Quanti sono oggi i laureati? Il 34,1% dei giovani trentini fra i 25 e 34 anni ha un titolo universitario: una quota superiore rispetto al Nord-est (32,3%) e alla media nazionale (30,6%), ma ancora inferiore alla media dei Paesi dell’Unione europea (43,1%). «Noi siamo indietro di 20 punti percentuali rispetto alla Germania — sottolinea il professore — Perché? La quota di laureati italiani, e quindi anche del Trentino, non è così diversa da quella della Germania. Ciò che ci manca è la componente di laureati dell’istruzione terziaria non accademica». Si arriva così al nocciolo della questione. «Il Trentino non ha investito abbastanza sull’istruzione terziaria non accademica, cioè quella orientata alla formazione professione di alto o altissimo livello — prosegue Schizzerotto — La stessa cosa è avvenuta a livello nazionale, ma il Trentino ha avuto la colpa di non mettersi al riparo da questa situazione. I rettori pensano di fare lauree professionalizzanti, ma l’accademia deve occuparsi di ricerca di base e avanzata, in tutte le discipline.
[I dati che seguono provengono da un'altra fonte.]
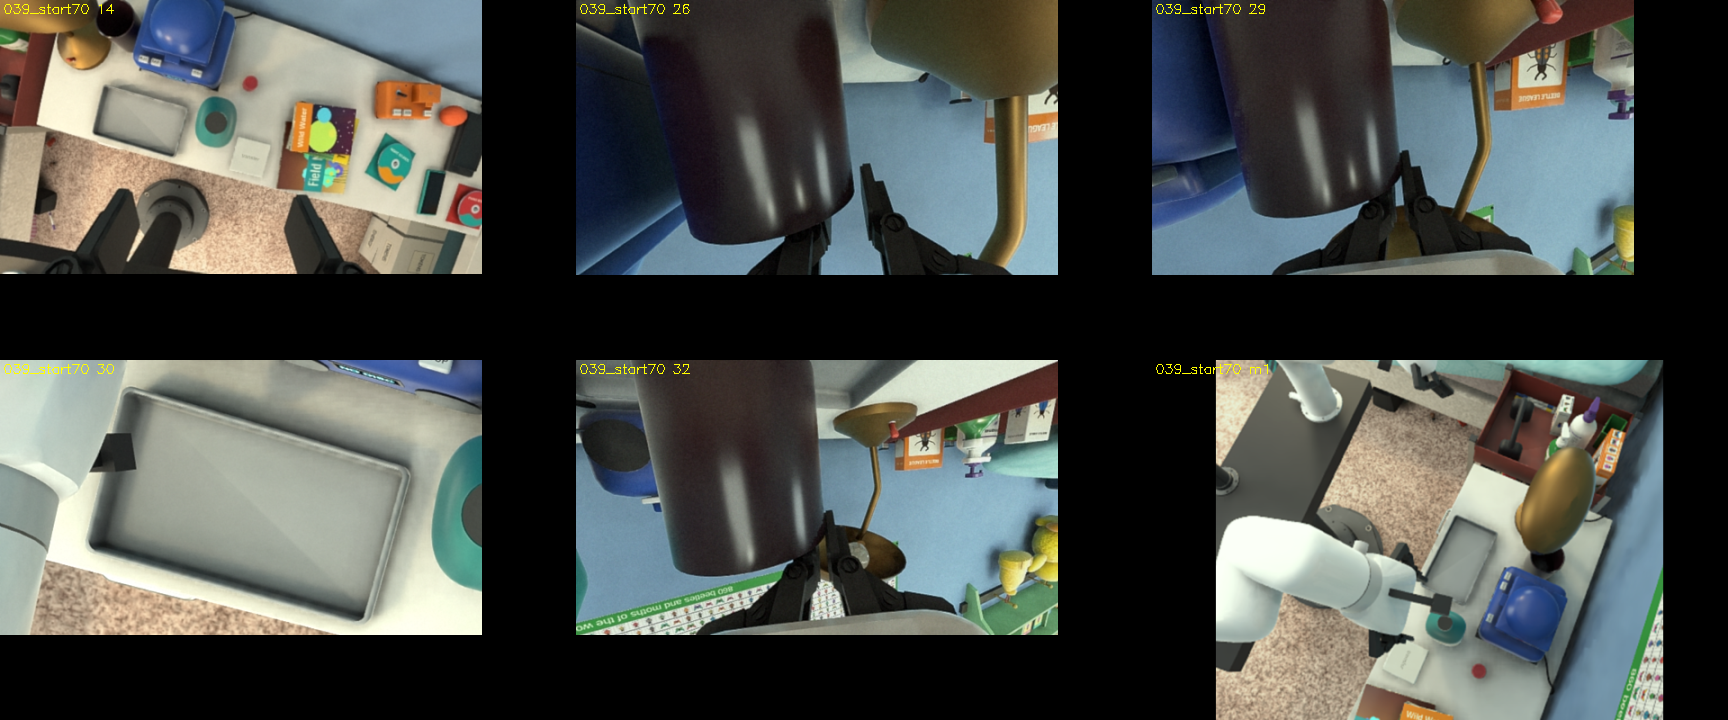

Per quanto riguarda le esigenze specifiche del mercato del lavoro serve una sorta di ateneo professionalizzante parallelo».

 

In Trentino l’istruzione terziaria non accademica si chiama Alta formazione professionale, o meglio si chiamava così, perché presto sarà sostituita dall’Its Academy. Questo segmento dell’istruzione forma figure professionali con un’alta preparazione in ambiti specifici, in grado di svolgere un’attività professionale con significative competenze tecnico-scientifiche e livelli elevati di responsabilità e autonomia. Stiamo parlando di percorsi che durano due anni, con un monte ore di 2.200 ore, tra attività di lezione, laboratorio e praticantato. «Il Trentino, invece, di accodarsi agli Its nazionali, dovrebbe creare un proprio sistema di istruzione terziaria, un sistema organico, con un proprio ordinamento, una propria cornice giuridica», propone Schizzerotto, che punta il dito anche su altri aspetti.